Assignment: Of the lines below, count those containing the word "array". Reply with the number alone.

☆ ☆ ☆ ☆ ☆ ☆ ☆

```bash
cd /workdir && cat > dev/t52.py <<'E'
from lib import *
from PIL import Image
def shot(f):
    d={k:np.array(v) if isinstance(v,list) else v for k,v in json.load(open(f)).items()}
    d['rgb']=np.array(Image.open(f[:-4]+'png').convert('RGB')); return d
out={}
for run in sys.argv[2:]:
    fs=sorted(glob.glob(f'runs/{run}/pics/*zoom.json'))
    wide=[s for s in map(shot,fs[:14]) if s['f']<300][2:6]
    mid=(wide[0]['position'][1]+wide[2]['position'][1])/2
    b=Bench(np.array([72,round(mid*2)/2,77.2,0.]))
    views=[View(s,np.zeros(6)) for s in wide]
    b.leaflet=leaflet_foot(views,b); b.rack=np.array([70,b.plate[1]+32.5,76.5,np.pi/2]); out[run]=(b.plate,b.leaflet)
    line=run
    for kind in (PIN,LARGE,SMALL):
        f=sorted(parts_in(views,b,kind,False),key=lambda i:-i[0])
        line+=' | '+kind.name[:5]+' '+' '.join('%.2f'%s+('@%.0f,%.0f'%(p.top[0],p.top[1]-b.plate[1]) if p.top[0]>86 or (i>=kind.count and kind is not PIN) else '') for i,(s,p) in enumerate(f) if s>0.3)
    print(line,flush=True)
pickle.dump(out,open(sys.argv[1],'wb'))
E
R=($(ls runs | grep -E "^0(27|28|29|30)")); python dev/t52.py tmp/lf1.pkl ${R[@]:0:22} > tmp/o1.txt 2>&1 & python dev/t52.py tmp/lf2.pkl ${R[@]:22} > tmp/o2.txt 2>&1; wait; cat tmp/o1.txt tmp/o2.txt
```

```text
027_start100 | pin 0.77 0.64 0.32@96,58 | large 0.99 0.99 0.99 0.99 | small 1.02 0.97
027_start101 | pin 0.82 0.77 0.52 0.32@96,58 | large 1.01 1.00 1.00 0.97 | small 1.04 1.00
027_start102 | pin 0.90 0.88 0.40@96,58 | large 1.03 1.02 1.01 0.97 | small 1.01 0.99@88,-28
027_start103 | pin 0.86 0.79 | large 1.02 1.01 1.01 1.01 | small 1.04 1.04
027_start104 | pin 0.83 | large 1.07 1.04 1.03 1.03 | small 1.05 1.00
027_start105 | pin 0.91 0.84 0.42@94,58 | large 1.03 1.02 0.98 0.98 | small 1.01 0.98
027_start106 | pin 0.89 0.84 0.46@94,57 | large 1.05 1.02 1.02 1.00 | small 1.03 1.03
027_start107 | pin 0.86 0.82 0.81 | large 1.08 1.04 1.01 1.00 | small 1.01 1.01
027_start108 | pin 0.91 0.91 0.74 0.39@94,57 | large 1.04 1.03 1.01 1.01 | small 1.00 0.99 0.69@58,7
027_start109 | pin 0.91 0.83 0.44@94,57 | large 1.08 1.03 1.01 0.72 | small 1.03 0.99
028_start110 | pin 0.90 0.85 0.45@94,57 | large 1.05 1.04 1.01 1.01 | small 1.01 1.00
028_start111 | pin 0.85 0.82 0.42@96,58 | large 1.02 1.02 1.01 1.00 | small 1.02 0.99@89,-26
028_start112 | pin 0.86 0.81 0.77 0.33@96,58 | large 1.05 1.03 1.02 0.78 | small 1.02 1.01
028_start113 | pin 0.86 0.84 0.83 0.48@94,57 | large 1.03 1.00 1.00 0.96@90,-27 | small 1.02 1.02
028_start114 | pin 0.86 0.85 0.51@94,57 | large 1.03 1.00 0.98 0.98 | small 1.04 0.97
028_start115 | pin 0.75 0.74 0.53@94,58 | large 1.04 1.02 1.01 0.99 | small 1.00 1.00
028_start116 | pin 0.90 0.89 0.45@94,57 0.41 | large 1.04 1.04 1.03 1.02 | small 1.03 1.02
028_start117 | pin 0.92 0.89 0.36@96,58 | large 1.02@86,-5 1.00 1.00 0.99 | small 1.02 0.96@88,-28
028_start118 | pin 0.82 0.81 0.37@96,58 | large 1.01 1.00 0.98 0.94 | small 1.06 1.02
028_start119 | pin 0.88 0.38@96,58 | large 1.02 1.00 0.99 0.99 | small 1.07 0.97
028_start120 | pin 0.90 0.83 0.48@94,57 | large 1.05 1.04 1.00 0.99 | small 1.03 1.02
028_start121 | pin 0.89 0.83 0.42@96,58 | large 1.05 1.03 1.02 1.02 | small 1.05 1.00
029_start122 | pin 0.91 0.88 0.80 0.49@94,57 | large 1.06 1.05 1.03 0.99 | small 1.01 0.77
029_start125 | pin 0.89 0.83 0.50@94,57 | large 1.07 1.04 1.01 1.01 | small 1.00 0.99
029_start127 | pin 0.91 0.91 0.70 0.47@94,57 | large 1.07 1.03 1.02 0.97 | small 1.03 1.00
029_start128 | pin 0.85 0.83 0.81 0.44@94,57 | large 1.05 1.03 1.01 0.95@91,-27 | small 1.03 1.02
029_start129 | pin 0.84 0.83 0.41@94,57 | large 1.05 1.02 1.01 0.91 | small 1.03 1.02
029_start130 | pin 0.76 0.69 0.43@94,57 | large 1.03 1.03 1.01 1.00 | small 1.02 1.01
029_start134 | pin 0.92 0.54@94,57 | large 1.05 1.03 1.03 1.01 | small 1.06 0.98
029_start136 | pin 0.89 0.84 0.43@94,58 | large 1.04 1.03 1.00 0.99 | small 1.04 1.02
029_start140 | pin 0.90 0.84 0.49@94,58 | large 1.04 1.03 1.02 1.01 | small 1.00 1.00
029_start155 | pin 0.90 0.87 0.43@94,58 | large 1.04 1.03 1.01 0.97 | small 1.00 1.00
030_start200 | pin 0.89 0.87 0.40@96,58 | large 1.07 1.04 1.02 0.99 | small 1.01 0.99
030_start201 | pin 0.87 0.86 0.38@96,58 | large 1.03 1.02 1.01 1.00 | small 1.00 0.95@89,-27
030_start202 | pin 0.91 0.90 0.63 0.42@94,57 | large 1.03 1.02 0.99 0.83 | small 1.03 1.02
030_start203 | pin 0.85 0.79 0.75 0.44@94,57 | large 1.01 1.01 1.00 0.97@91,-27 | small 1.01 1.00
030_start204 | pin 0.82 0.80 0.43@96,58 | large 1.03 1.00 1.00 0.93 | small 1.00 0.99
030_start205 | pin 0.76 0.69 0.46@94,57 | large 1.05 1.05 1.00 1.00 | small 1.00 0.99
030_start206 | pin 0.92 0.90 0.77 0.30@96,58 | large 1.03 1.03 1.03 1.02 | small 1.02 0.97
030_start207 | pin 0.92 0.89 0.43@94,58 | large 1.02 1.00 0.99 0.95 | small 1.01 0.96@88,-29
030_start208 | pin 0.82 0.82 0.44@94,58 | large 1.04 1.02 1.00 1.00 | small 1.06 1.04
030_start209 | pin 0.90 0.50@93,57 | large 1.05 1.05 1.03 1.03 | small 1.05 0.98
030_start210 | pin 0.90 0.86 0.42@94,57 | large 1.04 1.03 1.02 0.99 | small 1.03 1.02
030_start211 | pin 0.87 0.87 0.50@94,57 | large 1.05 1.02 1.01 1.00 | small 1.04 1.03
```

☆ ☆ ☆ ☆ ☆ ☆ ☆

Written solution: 4